Canicule : peut-on venir au travail en short quand les températures grimpent ?

Short, jupe courte, nus-pieds… En période de forte chaleur, choisir une tenue vestimentaire pour aller travailler peut devenir un véritable casse-tête. Les salariés ignorent parfois ce qui leur est réellement permis de porter, et cette incertitude s’explique facilement : le Code du travail, lui-même, reste relativement vague sur le sujet.
En principe, chacun est libre de s’habiller comme il le souhaite au travail, aucune loi n’interdit donc le port du short ou des tongs au bureau. Les choix vestimentaires relèvent ainsi de la « liberté individuelle, une forme de liberté d’expression », rappelle Me Eric Rocheblave, avocat spécialisé dans le droit du travail et de la Sécurité sociale.
Cette liberté n’est toutefois pas absolue. L’employeur peut imposer certaines restrictions vestimentaires, à condition qu’elles soient clairement exprimées dans le contrat de travail ou le règlement intérieur de l’entreprise. Ces règles doivent également être « justifiées par la nature de la tâche à accomplir » et « proportionnées au but recherché », comme précisé dans l’article L1321-3 du Code du travail.
Parmi les motifs les plus couramment invoqués pour encadrer la tenue des salariés figurent l’hygiène, la sécurité, les nécessités professionnelles, comme l’image de l’entreprise ou le contact avec la clientèle. Ces raisons peuvent légitimement justifier l’instauration de restrictions vestimentaires par l’employeur.

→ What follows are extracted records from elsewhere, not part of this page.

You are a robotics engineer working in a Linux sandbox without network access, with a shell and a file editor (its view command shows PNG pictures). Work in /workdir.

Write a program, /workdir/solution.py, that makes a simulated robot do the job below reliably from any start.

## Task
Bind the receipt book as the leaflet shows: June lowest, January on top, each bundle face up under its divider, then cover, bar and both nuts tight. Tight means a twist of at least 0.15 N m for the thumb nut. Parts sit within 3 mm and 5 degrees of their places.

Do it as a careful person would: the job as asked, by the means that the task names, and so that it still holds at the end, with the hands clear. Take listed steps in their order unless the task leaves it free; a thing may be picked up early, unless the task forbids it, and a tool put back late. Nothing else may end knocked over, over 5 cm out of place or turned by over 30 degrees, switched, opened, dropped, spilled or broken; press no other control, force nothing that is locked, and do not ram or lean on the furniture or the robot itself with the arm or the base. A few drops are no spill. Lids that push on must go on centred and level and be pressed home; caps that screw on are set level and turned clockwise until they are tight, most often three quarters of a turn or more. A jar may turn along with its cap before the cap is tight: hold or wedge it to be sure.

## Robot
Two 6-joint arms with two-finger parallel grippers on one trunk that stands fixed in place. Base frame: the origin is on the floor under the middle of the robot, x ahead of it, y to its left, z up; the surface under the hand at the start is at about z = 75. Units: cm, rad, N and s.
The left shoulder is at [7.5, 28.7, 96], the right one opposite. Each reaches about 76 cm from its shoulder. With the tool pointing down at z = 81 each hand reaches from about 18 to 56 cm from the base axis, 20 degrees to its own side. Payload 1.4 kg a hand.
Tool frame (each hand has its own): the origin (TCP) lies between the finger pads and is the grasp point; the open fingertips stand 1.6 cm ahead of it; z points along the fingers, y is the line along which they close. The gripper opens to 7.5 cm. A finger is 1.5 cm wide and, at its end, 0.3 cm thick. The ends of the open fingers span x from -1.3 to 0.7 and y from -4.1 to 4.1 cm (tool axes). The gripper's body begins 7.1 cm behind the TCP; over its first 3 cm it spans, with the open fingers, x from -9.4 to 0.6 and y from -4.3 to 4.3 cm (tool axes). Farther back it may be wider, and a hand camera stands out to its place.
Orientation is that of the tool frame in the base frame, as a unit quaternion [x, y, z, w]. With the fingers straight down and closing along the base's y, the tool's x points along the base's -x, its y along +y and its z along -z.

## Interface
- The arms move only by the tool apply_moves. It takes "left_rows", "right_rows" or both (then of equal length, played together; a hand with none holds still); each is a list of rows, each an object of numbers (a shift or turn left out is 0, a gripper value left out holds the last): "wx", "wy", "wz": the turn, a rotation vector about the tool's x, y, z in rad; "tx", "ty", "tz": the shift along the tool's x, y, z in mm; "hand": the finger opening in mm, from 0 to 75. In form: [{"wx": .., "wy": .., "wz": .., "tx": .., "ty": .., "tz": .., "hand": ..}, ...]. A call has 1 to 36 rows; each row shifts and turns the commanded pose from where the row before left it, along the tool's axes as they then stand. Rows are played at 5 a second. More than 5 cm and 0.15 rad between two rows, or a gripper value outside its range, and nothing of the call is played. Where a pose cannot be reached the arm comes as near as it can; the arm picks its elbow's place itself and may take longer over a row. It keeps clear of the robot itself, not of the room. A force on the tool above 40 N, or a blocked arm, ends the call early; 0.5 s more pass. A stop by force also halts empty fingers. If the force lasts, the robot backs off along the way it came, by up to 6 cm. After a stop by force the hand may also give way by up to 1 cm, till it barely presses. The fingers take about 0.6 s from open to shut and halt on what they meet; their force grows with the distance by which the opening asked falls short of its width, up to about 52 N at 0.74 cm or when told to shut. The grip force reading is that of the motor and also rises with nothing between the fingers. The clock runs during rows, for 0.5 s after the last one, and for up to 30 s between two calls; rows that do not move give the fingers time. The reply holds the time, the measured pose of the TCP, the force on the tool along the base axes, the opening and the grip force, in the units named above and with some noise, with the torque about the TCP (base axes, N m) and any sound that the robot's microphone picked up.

Ainsi, quelques cas de sanctions pour non-respect des consignes vestimentaires existent. Dans un arrêt rendu en 2003, la Cour de cassation a validé le licenciement d’un salarié ayant persisté à porter un bermuda, en dépit de multiples avertissements oraux et écrits de ses supérieurs. La juridiction s’est appuyée sur la nature de ses fonctions et sur l’obligation du port d’une tenue de travail inscrite dans le règlement intérieur.
La liberté vestimentaire n’est donc pas considérée comme une liberté fondamentale : elle ne bénéficie pas du même niveau de protection juridique que la liberté syndicale ou la liberté religieuse, par exemple.
Toutefois, depuis le 1er juillet, les employeurs ont certaines obligations en cas de fortes chaleurs. L’article R4463-3 du Code du travail prévoit entre autres que « le choix d’équipements de travail appropriés [permette], compte tenu du travail à accomplir, de maintenir une température corporelle stable ».
Si la notion de tenue vestimentaire en général, et le port du short en particulier, n’est pas explicitement mentionnée, une certaine souplesse à ce sujet peut être envisagée pour préserver la santé des salariés en période de canicule. « Dans le cas où un employeur ne prend pas de mesures et qu’il a un accident avec un de ses salariés, comme un malaise ou un coup de chaud, il sera tenu responsable et pourrait s’exposer à de lourdes condamnations », détaille Me Eric Rocheblave.
Comme la loi reste floue sur la question, la jurisprudence évolue au rythme des mœurs. En 2008, la cour d’appel de Paris avait ainsi condamné un employeur qui avait licencié une ingénieure qui s’était présentée auprès d’un client… en jean. Le tribunal avait statué qu’une « telle tenue » ne pouvait plus « de nos jours, et dans un tel contexte » être considérée « incongrue ou déplacée ».